We spent the rest of the week tracking down the cause of file problems with Adobe FrameMaker 7.2, and contending with network glitches.  We’re still battling network glitches.
 
That Wednesday, we got called on the carpet from our supervisor, because of the behavior of the second tech writer, an Indian who's been dozing off on the job and also showing up for work an hour earlier than the company wants (7 a.m. vs. 8). About an hour later, I was straining to complete a section of the installation manual. I got an impromptu meeting with someone who can explain the system's calibration line. I sounded like an idiot, because I had to admit I was unfamiliar with what he was talking about (which is why I met with him in the first place). Worse, this was the fourth man – the interviewer who didn't show up. He obviously wondered why I was hired in the first place.

That was the end of the workday.
 
I planned to leave along Interstate 35 to reach the bank branch most conveniently located for my evening commute home, to deposit my last unemployment check. At least, I think it's my last for a while. I turned onto the frontage road too late to learn that southbound traffic was backed up because of at least one wreck at the intersection I needed clear to make clean, right-hand turns all the way. Traffic crept along. Nevertheless, some guy with a ponytail, driving a Mustang convertible, managed to sharply cut in front of me. I arrive at the bank branch, some eight miles away, after an hour.
 
The teller immediately asked me if I'd like a mortgage loan.

I replied before she finished her question. No, I'm just making a deposit. "Talk to me about it after the housing bubble bursts." The employees gamely agreed.
 
Further wrecks caused further delays. I drove home, four miles away, in 15 minutes.
 
At the apartment complex mailboxes, a neighbor's chihuahua attacked me. "Call this fucking thing off, will you?" I demanded. She yanked on the dog's leash and slunk away, eyes averted.
 
At this point, I was too fried to consider dancing at The Copa. In my mail was a large bill.

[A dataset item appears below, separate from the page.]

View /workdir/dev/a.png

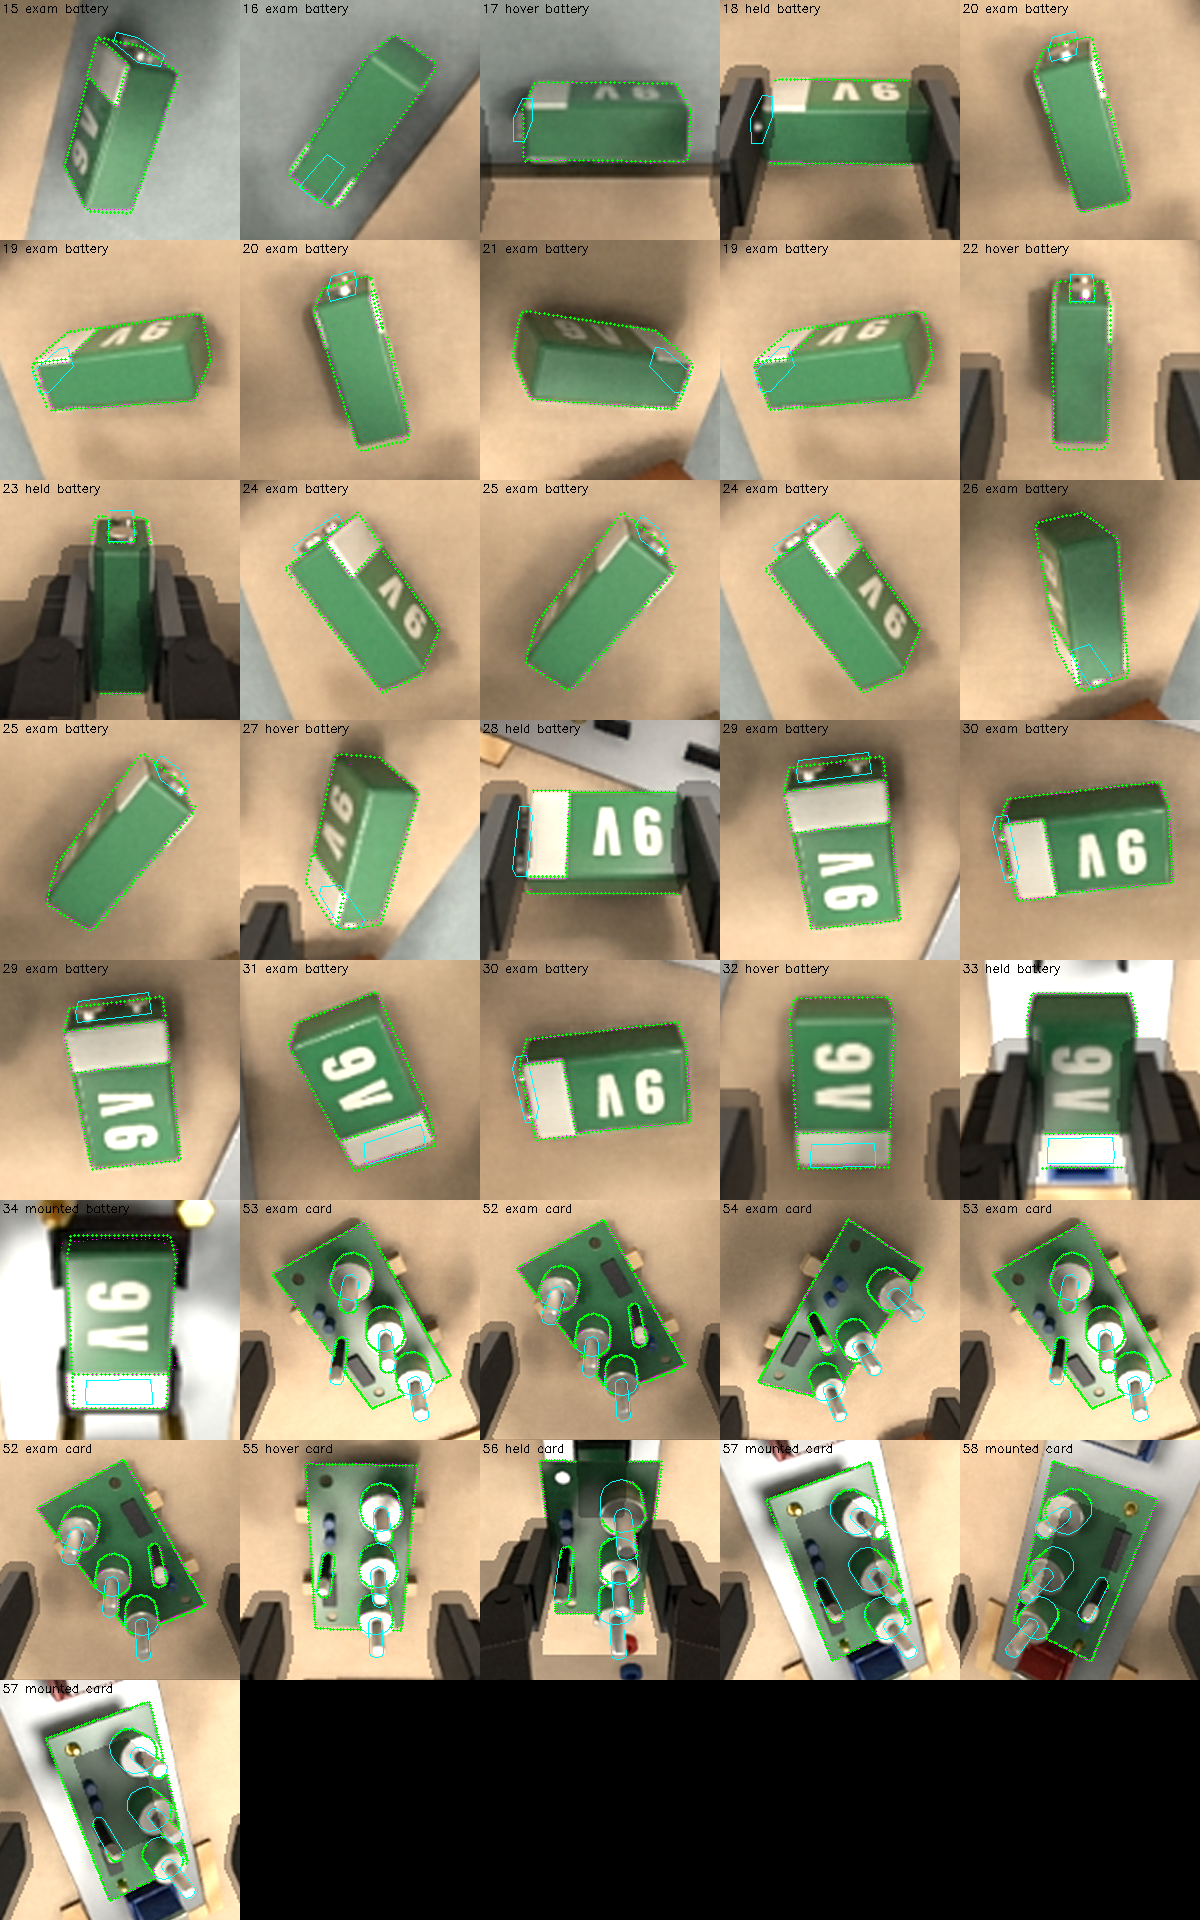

Someone knocked at the door. Some black kid was outside, speaking in the thickest Ebonics I've heard since Eddie Murphy was on "Saturday Night Live."8  I entered into a defensive mode and
glanced around warily, suspecting the kid was the set-up to a home invasion.9 
 
My concerns allayed, I asked the kid the repeat himself. I still couldn't understand a fucking thing he was saying.

Finally, I guessed. "I'm sorry, I don't have any money."

He mumbled something, shrugged, and shuffled to the next apartment, while I shut the door.10 
 
Last week, I lost five billable hours because of the freezing rain that hit Central Texas with record low temperatures on Dec. 7 and caused about 850 wrecks by 2 p.m. the next day. Neutron closed early and reopened late on the 8th. The maintenance crew blocked off the backstairs of my apartment building with yellow police tape. As I inched along the icy FM1325 on the way to work, I counted 10 vehicles, most new luxury models, that’d careened into the adjoining ditches.

Hmmm. Maybe Miss KT was right. Maybe I do have angst.


Schadenfreude

I learned at the November STC meeting that a longtime manager at Dell, whom I never liked, was among those laid off in October. She must’ve made some powerful enemies further up the corporate hierarchy, besides the subordinates she abused. Couldn’t happen to a more deserving person.

Meanwhile, in Aggieland, campus police arrested a Texas A&M student for pitching a shovelful of horse shit at the UT Austin’s marching band at a football match on Nov. 25.11  Yee-hah. The kid’s got a great future in politics or music criticism.

And speaking of shitty politics, Robert “Rock” Howard is TCLP chairman no more. The long local nightmare is over.

He just resigned to run for an open state Senate seat next year.12  He stumbled, bumbled and fumbled away the gains of the last six years – including his own previous term as chairman from 1998-2000 – in 20 months.

The rest of us grumbled. “The rest of us” includes about half the TCLP executive committee, the state executive director, the state chairman, at least one member of the national LP executive committee, and every Jew in the TCLP, whom Howard seems to have a knack for antagonizing. For example, I witnessed Howard’s self-humiliation at the TCLP monthly business meeting on Oct. 5, 2004. Howard was argumentative, defensive and self-pitying, and that was just in his chairman’s report at the meeting’s start. He managed to antagonize his supporters from the podium, quibbling about efforts to stop the latest mass transit boondoggle. Finally, the state chairman upbraided him for his conduct.
 
If every local Libertarian Howard condescended to shows up for the nominating convention, he’ll lose in a landslide. He’ll be lucky if his wife votes for him. 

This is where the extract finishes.